By Joyce Miles
Lockport Union-Sun & Journal
OLCOTT —
Call it colorful community building.
The second annual Olcott Garden Tour will be staffed by 20 homeowners, all eager to show the world that Olcott is still a great place to spend a lazy summer day.
The Saturday tour, a fundraiser for the Olcott Beach Carousel Park, is supported by Olcott and Newfane businesses, as well as gardeners.
For a $10 admission fee, tour-takers will receive a map detailing gardens on show, plus a hot dog for stopping at Moon Doggies, wine tasting at Kempville Wine Shoppe, an ice cream cone at Carousel Concessions, a ride and a game of skee ball at the carousel park, plus a goodie bag stuffed with brochures and light snacks.
Several Newfane-based gardening product vendors will set up shop near the Main Street gazebo too, in case tour-takers feel inspired by what they’re seeing around the hamlet.
“We’ve got lots of participation in this. We’re a small community trying to band together,” said Rosemary Sansone, president of the Olcott Beach Carousel Park Association. “We have a beautiful setting right on the lake; it looks pretty good. (The tour) gives people an opportunity to see another side of Olcott.”
The tour map, which contains the names and addresses of all showcasing gardeners, won’t be available to the public until Saturday morning.
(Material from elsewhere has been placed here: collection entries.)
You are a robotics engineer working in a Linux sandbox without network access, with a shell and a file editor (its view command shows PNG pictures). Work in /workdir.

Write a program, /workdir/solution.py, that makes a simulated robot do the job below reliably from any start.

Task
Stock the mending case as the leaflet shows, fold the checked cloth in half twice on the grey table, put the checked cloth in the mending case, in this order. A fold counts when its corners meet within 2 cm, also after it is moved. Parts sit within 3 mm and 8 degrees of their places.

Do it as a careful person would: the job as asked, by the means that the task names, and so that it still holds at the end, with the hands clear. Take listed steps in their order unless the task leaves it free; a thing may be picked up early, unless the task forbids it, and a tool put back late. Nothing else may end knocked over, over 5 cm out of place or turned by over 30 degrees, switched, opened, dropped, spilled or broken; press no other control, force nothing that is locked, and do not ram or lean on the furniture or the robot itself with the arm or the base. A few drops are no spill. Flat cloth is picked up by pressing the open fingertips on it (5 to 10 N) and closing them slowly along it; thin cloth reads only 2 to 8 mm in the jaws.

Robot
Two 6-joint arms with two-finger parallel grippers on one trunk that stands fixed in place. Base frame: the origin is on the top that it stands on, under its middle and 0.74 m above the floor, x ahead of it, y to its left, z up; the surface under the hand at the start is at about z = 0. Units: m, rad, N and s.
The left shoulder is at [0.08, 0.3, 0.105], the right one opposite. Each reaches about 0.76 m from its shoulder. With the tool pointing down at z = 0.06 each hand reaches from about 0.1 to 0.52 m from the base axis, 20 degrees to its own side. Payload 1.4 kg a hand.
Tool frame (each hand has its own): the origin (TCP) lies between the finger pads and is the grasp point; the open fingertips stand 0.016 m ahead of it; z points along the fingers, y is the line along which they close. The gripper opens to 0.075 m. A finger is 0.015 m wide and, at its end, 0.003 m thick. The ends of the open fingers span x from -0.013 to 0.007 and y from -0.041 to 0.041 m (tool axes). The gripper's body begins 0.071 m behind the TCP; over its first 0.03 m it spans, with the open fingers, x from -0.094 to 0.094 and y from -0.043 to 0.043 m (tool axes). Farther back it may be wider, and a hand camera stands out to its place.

Hopefully, people not knowing ahead of time where they’re going encourages them to explore and really notice Olcott, tour co-organizer Jane Voelpel suggested.
Without disclosing too much, Voelpel did say the tour is organized with convenience to visitors in mind. Stops are grouped in such a way that “you won’t be in and out of your car 20 times. For most of the (stops), you’ll park once and be able to see several gardens.”
Seven of the 20 participating gardeners, including Sansone, are returnees who took part in the first tour last year.
Beverly Speller of East Lake Road is a first-time participant. Last year she judged her front-yard “moon garden” and various backyard beds too immature to be shown, but this year she, and they, are ready.
Speller’s moon garden is so named because it consists of all-white flowers, including roses and phlox, that seem to glow at night. Her “purple garden” is just what it sounds like.
“I love color in my flower beds, but on a whim a couple years ago I started developing this white garden ... and it’s coming out very nicely. I don’t see anything else like it,” she said. “It’s kind of interesting when you take a color, give it a bed and just go with it.”
Another first-time participant, Lloyd Minekime, is opening up his East Avenue, Newfane, homestead to show the fruits of a lifetime labor of love.
There’s no theme or scheme driving Minekime’s plots, he said; what you see in bloom around his home is whatever caught his eye at the local stands or was given to him by a friend; sometimes it’s a specimen he sought out purposely because he remembers it growing in his parents’ and grandparents’ gardens long ago.
Day lilies, hosta, hollyhocks, poppies, cone flowers, jade, firs, vegetables and old-fashioned annuals are planted wherever they’ll grow. Minekime isn’t partial to one over the others, although he speaks rather proudly of a “very old” spike — a leafy plant usually treated as an annual — that’s grown to 7 feet tall and looks like a palm tree.
“I’ve been gardening for many, many years,” he said. “I started out when I was a kid. My grandmother had a garden and she gave me a 2-by-4 plot. I’d stick in whatever was left over from her garden. It’s in my blood.”
Tickets for the garden tour go on sale at 10 a.m. Saturday at the Main Street, Olcott, gazebo. Official touring hours are 11 a.m. to 5 p.m.